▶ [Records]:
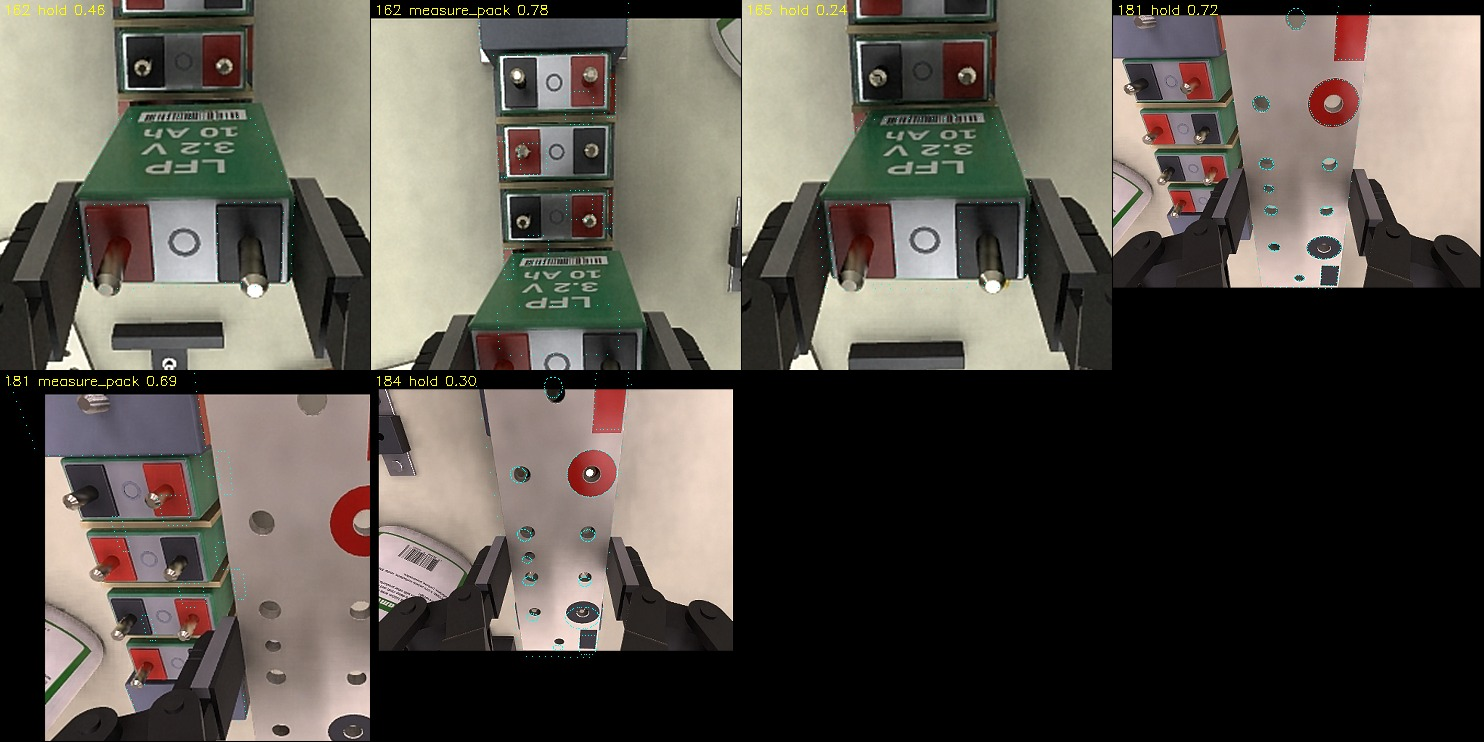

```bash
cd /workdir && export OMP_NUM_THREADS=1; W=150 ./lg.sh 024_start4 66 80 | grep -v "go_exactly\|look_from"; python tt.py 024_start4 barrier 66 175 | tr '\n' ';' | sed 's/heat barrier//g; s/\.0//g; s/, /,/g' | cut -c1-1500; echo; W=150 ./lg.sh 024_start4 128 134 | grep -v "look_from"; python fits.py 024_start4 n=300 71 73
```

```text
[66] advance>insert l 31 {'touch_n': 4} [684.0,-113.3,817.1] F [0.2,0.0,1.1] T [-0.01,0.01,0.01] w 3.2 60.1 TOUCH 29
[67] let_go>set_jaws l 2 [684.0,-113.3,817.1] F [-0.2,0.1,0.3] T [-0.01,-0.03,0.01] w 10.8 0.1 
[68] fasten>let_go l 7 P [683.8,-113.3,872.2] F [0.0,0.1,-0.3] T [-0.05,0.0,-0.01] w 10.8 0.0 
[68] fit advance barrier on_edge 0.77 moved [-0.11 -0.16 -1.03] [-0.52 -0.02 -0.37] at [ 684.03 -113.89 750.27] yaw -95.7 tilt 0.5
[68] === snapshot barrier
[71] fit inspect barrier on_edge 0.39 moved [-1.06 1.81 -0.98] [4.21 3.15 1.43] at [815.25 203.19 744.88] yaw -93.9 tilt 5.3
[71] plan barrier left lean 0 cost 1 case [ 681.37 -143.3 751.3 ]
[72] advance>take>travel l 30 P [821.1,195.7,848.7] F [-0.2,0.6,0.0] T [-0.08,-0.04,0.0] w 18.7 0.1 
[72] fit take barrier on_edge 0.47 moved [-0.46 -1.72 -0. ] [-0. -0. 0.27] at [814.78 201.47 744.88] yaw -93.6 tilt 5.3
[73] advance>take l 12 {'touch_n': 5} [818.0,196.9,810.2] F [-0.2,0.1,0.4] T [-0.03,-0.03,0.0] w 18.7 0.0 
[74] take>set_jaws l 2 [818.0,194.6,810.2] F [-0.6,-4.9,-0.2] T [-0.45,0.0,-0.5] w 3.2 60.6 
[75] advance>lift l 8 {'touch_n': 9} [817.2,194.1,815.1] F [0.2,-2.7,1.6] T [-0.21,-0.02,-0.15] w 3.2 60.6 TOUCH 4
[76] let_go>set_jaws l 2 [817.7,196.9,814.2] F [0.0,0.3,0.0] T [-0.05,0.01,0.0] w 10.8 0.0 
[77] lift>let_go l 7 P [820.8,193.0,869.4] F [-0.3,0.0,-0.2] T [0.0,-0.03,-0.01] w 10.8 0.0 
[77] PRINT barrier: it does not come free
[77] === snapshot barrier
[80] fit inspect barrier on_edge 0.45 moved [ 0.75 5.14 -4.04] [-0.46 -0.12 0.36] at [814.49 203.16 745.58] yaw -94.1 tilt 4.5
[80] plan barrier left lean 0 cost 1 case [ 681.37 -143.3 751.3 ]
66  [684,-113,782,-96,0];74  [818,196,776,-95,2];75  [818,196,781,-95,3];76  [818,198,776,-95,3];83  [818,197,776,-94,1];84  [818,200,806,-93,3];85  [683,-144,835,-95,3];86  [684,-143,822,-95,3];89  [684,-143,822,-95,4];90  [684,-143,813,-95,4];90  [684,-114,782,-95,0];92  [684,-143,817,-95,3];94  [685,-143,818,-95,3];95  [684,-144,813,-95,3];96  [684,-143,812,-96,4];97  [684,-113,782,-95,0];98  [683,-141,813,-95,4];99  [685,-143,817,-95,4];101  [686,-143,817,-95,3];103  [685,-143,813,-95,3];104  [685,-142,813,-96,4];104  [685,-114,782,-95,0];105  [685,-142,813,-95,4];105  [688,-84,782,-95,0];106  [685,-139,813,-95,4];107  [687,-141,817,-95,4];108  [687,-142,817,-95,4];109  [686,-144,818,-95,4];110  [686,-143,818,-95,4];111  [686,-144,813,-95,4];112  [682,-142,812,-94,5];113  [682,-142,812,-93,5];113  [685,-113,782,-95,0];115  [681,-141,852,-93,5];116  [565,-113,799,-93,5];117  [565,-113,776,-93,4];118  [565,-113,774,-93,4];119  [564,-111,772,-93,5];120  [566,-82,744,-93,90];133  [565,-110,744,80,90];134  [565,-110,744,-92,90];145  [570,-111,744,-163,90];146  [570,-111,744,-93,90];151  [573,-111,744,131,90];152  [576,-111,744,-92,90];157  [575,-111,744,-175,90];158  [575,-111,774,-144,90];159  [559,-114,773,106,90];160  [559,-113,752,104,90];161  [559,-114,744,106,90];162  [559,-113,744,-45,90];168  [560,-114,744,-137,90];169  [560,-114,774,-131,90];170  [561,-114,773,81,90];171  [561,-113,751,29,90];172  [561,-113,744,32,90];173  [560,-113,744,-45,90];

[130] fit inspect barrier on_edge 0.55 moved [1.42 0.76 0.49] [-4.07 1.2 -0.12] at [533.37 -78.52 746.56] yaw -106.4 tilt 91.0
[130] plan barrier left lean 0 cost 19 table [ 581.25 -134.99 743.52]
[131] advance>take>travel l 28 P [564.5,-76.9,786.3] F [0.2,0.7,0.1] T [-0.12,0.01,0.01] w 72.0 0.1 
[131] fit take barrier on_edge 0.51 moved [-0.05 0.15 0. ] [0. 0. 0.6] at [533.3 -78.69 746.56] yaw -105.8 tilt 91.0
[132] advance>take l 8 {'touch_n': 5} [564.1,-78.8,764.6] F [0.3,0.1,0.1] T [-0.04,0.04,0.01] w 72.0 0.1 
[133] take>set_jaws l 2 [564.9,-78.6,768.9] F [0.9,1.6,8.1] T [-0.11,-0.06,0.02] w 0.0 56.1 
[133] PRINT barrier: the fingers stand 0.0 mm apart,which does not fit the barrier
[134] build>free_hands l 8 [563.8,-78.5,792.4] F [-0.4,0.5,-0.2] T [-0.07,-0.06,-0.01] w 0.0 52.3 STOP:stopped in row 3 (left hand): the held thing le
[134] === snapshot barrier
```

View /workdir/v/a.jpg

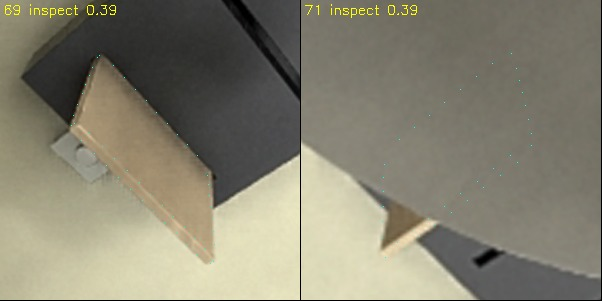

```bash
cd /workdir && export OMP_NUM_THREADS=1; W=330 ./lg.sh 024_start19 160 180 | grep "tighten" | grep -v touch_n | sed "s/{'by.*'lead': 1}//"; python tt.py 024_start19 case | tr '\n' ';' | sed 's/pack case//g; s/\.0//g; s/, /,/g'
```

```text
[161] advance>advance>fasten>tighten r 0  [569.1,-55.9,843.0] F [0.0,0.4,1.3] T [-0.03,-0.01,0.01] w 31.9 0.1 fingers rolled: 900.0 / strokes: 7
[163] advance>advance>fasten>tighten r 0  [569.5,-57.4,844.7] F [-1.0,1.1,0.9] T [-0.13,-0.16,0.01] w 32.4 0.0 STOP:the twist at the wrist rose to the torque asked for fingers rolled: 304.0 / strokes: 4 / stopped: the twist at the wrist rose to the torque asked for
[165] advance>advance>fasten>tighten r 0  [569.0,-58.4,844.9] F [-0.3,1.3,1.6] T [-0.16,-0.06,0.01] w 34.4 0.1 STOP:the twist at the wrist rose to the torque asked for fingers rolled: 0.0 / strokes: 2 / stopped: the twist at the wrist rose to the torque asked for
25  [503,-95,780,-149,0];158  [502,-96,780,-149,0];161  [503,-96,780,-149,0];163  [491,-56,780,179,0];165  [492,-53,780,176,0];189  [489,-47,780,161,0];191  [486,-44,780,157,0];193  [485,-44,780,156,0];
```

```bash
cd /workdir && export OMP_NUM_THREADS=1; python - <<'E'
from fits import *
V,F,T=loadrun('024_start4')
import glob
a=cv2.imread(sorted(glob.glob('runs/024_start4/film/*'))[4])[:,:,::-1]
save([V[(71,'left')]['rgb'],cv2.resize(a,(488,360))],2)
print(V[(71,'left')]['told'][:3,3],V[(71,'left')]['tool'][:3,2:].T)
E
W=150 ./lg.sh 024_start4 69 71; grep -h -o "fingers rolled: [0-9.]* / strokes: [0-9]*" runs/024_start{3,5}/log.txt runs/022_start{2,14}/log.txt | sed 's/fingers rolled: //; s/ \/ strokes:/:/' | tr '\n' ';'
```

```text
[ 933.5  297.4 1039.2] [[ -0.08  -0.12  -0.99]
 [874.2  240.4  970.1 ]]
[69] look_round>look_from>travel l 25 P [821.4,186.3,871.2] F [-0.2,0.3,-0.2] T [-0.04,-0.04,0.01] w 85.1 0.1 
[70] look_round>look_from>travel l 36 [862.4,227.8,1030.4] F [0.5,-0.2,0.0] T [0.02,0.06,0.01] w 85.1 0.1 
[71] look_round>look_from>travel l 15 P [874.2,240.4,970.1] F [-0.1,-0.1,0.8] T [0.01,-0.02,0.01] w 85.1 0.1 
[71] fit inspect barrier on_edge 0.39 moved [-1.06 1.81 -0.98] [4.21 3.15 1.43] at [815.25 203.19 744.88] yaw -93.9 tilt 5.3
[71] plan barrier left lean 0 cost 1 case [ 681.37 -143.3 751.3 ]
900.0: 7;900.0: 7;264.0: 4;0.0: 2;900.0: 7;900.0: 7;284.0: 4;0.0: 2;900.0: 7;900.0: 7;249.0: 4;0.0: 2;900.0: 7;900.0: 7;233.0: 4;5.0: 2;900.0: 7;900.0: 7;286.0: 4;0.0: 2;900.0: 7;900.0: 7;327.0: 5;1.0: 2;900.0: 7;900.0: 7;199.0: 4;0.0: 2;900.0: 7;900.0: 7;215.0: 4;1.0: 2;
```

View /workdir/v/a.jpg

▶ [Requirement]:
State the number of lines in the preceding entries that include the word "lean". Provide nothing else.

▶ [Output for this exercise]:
4